Fiona Fidler: Misinterpretations of evidence, and worse misinterpretations of evidence

P-values are frequently misinterpreted. Confidence intervals are too. So are Bayesian statistics. Sometimes this simple equivalence is used as an argument that statistical cognition shouldn’t play a role in deciding which analysis approach to adopt in practice, or to teach to students. But are misinterpretations of these different displays of statistical evidence equally severe?

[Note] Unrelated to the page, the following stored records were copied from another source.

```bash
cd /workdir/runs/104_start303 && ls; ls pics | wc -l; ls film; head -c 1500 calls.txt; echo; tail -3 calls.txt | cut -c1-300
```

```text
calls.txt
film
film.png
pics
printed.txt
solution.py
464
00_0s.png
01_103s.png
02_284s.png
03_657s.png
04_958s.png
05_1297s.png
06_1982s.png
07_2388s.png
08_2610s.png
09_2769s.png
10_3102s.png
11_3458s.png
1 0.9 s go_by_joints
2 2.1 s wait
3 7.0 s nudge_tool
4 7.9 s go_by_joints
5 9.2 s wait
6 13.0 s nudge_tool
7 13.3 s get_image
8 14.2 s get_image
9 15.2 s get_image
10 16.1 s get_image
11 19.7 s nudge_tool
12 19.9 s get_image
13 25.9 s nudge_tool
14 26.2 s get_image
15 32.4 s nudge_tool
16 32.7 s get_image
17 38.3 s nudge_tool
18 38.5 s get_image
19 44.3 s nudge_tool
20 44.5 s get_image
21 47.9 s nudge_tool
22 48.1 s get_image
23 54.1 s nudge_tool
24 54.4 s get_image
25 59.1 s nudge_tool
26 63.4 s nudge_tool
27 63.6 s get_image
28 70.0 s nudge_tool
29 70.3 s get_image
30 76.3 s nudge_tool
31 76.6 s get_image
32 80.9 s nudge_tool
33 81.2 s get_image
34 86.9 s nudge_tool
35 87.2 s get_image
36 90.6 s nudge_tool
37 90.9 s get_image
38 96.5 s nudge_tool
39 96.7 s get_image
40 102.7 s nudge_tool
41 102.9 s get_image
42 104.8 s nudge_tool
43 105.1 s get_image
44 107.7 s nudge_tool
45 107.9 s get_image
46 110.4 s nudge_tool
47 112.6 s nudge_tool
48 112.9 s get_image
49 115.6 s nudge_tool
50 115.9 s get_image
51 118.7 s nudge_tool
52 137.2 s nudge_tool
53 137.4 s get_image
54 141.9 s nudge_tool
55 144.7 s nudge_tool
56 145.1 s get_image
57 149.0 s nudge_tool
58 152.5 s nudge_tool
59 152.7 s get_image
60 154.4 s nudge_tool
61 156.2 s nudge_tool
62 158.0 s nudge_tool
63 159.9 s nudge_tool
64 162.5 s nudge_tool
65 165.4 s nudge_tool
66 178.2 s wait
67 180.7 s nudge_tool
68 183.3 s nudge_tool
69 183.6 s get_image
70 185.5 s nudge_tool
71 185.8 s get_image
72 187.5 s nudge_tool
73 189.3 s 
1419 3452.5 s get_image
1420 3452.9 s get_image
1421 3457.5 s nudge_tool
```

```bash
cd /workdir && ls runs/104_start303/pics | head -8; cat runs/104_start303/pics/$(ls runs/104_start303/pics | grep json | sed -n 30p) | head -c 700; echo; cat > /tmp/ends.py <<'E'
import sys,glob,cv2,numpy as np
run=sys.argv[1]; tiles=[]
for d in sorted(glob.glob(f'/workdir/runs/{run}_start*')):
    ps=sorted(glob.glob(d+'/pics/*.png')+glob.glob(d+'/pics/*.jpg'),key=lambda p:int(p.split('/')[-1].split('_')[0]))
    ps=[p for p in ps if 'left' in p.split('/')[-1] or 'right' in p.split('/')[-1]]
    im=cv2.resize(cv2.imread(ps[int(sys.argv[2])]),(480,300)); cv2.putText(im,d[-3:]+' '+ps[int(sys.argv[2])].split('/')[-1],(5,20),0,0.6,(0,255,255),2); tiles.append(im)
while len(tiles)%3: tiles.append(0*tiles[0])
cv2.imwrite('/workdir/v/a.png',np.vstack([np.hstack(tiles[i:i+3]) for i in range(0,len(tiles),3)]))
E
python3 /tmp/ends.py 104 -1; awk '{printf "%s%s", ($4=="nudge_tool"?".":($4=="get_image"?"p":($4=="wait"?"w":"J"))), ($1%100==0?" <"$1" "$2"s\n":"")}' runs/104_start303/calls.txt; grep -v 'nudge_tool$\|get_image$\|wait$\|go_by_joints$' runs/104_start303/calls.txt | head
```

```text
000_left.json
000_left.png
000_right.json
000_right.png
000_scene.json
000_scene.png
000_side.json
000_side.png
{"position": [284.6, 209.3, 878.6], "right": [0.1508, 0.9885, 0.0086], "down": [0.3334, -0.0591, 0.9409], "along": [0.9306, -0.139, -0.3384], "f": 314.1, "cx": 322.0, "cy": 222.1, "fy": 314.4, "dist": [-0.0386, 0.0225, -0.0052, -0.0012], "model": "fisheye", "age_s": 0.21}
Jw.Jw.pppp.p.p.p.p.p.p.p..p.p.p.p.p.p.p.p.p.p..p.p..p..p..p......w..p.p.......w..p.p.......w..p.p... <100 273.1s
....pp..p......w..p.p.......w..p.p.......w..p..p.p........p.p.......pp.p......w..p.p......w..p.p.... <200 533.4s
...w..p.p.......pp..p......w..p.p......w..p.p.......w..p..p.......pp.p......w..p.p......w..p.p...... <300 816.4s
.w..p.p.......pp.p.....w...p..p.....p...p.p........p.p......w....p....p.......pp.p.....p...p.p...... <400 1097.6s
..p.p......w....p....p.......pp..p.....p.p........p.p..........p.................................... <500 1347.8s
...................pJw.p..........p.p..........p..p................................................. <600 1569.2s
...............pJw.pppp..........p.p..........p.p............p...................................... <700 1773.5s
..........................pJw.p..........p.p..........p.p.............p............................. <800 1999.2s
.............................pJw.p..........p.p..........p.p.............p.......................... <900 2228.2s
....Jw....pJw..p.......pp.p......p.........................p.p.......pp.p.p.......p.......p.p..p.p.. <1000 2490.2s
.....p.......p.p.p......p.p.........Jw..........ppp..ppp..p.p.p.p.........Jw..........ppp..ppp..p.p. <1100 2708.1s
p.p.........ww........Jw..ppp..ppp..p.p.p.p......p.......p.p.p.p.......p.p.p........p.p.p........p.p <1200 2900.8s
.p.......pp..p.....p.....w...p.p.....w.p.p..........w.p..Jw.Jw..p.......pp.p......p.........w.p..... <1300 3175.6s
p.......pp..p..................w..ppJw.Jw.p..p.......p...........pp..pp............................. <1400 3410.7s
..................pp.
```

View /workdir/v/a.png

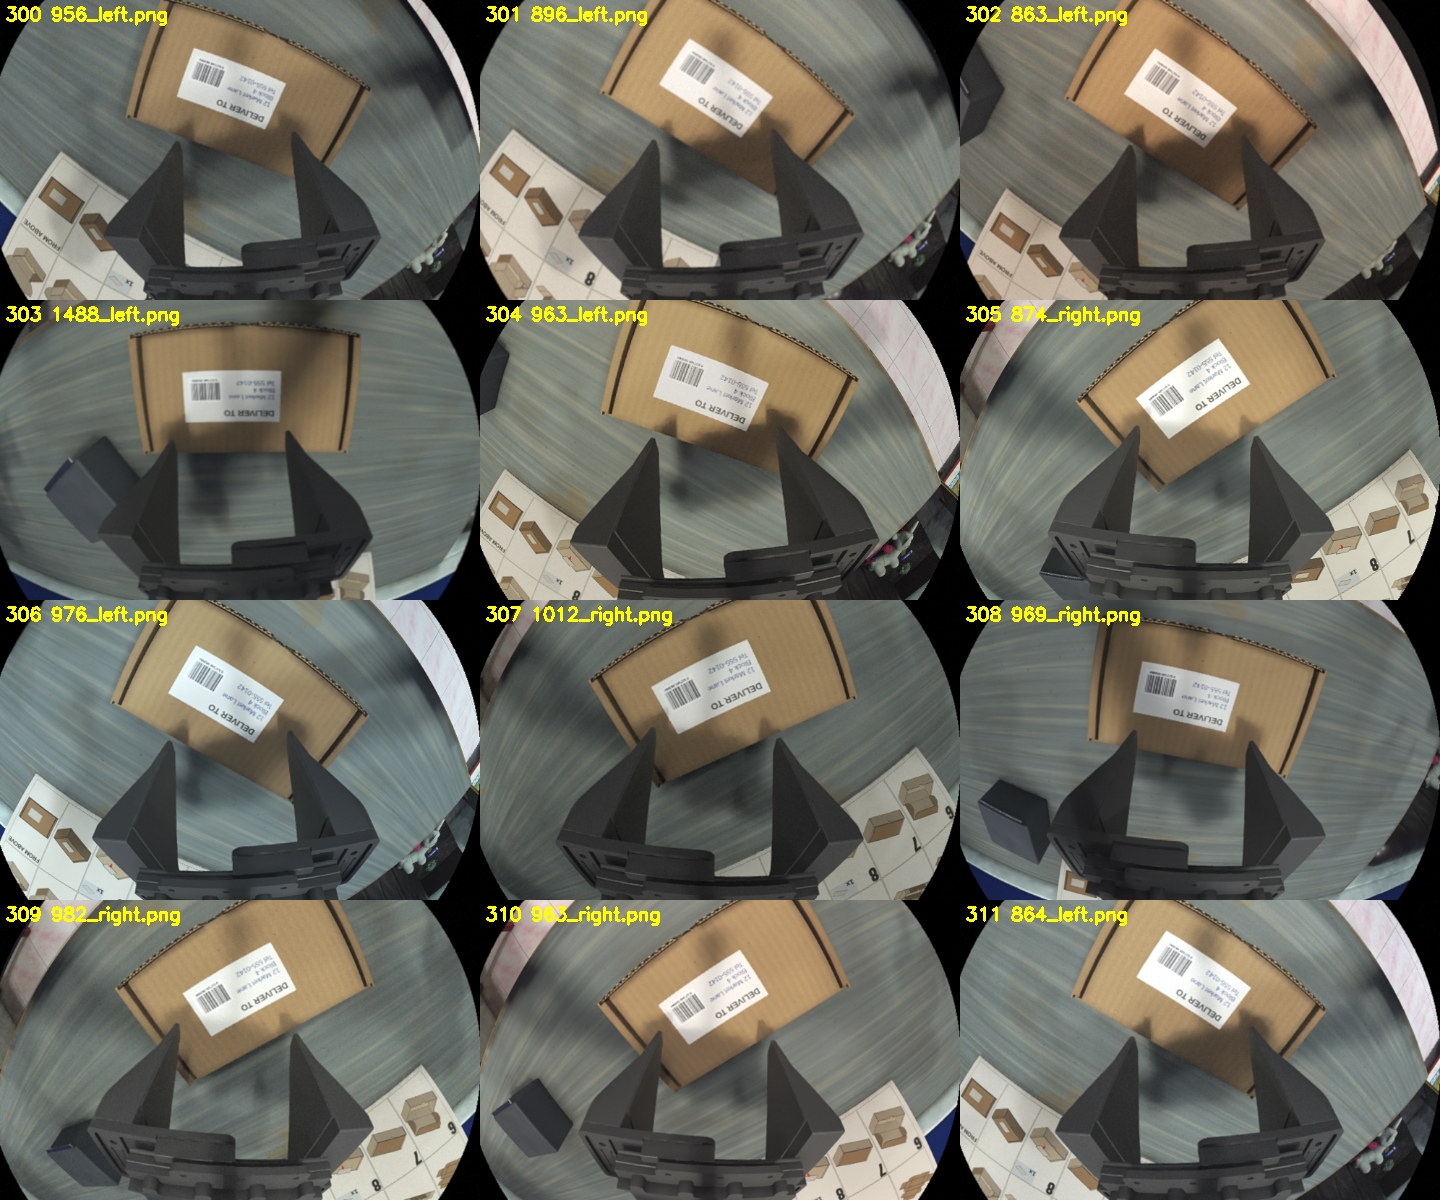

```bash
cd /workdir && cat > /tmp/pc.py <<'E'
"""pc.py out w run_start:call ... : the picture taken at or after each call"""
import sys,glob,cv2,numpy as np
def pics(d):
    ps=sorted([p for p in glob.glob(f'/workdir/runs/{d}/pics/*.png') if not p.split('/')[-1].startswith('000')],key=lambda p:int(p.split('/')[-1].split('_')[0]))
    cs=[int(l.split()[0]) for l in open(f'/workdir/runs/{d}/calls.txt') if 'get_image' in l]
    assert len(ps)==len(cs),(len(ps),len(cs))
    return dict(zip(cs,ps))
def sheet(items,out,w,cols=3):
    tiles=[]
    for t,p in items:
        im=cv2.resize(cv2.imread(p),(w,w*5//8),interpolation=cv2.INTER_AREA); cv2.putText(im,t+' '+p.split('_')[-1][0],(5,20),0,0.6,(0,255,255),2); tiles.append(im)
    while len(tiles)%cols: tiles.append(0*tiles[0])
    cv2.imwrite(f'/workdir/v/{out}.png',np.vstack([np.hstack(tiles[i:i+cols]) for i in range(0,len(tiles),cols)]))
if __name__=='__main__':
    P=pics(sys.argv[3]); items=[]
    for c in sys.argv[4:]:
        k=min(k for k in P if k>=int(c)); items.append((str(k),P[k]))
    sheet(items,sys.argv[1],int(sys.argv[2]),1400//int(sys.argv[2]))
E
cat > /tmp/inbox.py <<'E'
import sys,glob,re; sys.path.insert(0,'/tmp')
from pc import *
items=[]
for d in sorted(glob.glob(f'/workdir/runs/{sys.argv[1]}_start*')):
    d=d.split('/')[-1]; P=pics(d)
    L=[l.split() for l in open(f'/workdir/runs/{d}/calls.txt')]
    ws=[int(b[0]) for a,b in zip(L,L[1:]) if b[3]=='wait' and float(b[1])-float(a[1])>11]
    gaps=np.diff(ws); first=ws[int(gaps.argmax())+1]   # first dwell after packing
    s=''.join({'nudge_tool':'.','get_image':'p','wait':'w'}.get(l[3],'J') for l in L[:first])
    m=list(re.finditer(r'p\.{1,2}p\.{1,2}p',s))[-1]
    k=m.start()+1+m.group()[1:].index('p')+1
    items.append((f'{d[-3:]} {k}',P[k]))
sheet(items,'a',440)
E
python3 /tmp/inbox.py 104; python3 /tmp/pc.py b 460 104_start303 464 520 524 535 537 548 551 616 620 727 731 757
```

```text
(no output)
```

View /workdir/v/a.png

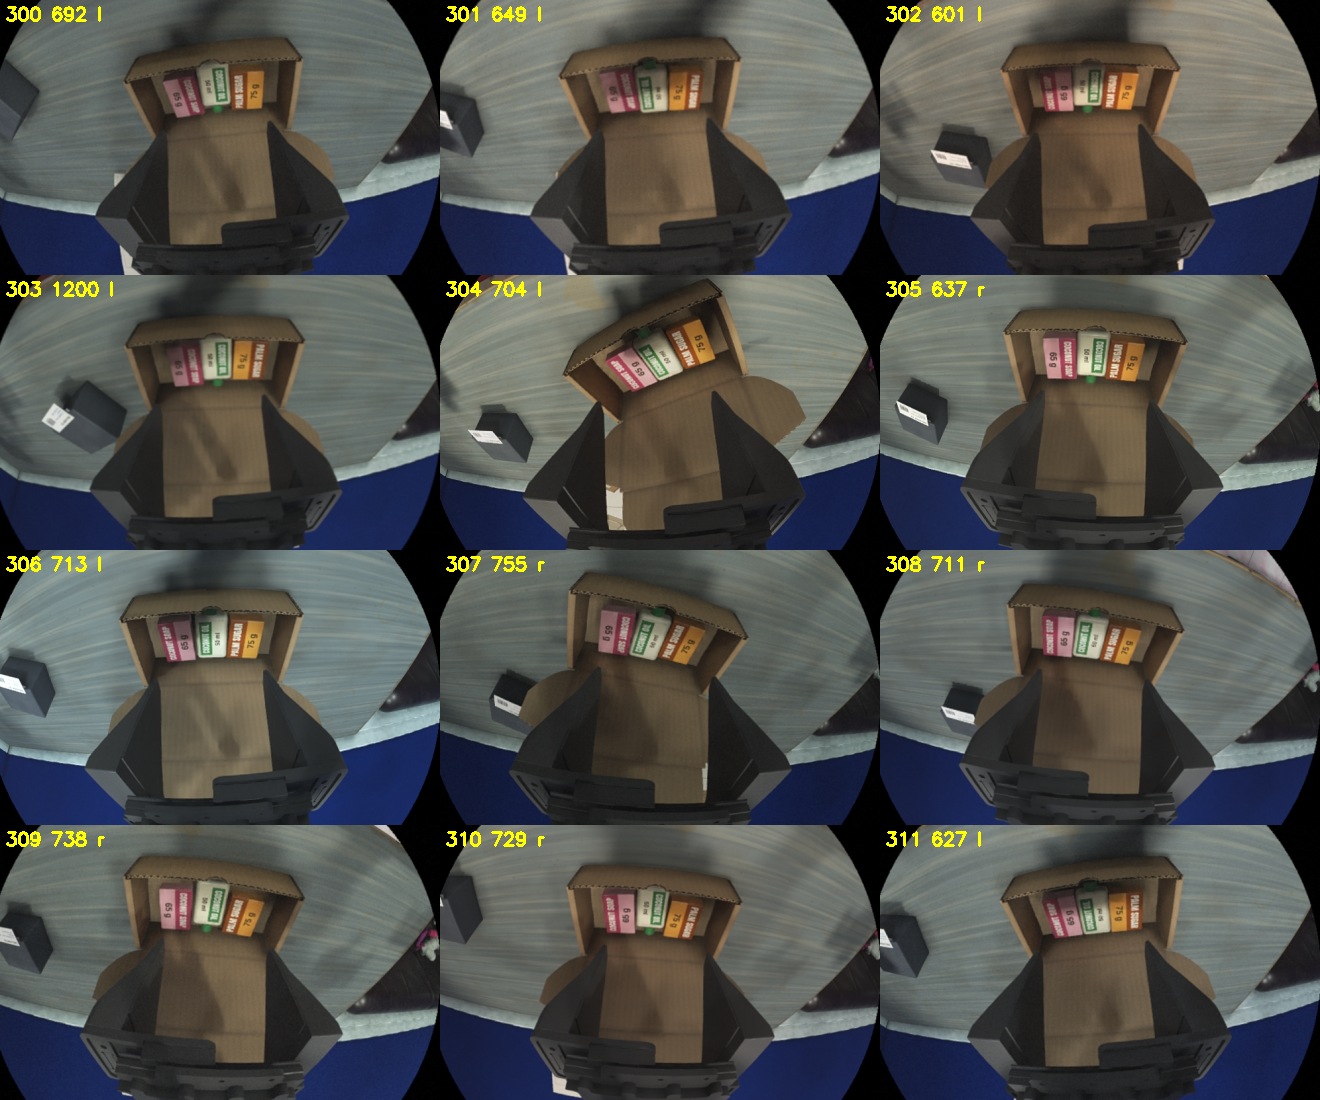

Do they have the same consequences in practice? In this talk I’ll present the limited empirical evidence related to these questions that we have so far, and suggest that, at the very least, we don’t know enough to assume Abelson’s law yet, i.e., “Under the law of the diffusion of idiocy, every foolish application of significance testing is sooner or later going to be translated into a corresponding foolish practice for confidence limits” (Abelson, 1997, p. 130). There may be other sound reasons – technical or philosophical reasons —to reject one approach or another, but we shouldn’t (yet) consider them cognitively equivalent.
  

Fiona Fidler

Associate Professor, University of Melbourne

Fiona Fidler is Associate Professor at the University of Melbourne, with a joint appointment in the Schools of BioSciences and History and Philosophy of Science. She is broadly interested in how experts, including scientists, make decisions and change their minds. Her past research has examined how methodological change occurs in different disciplines, including psychology, medicine and ecology, and developed methods for eliciting reliable expert judgements to improve decision making. She originally trained as a psychologist, and maintains a strong interest in psychological methods. She also has an abiding interest is statistical controversies, for example, the ongoing debate over Null Hypothesis Significance Testing. She is a current Australian Research Council Future Fellow, and leads the University of Melbourne’s Interdisciplinary MetaResearch Group (IMeRG).